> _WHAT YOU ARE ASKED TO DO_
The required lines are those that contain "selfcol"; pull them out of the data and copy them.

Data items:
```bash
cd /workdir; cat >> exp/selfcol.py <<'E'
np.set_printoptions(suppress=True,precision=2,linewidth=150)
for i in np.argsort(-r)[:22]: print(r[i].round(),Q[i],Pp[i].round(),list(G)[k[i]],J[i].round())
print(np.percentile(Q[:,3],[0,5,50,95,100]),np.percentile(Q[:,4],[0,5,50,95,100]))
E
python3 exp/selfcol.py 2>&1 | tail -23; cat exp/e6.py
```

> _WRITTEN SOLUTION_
cd /workdir; cat >> exp/selfcol.py <<'E'
python3 exp/selfcol.py 2>&1 | tail -23; cat exp/e6.py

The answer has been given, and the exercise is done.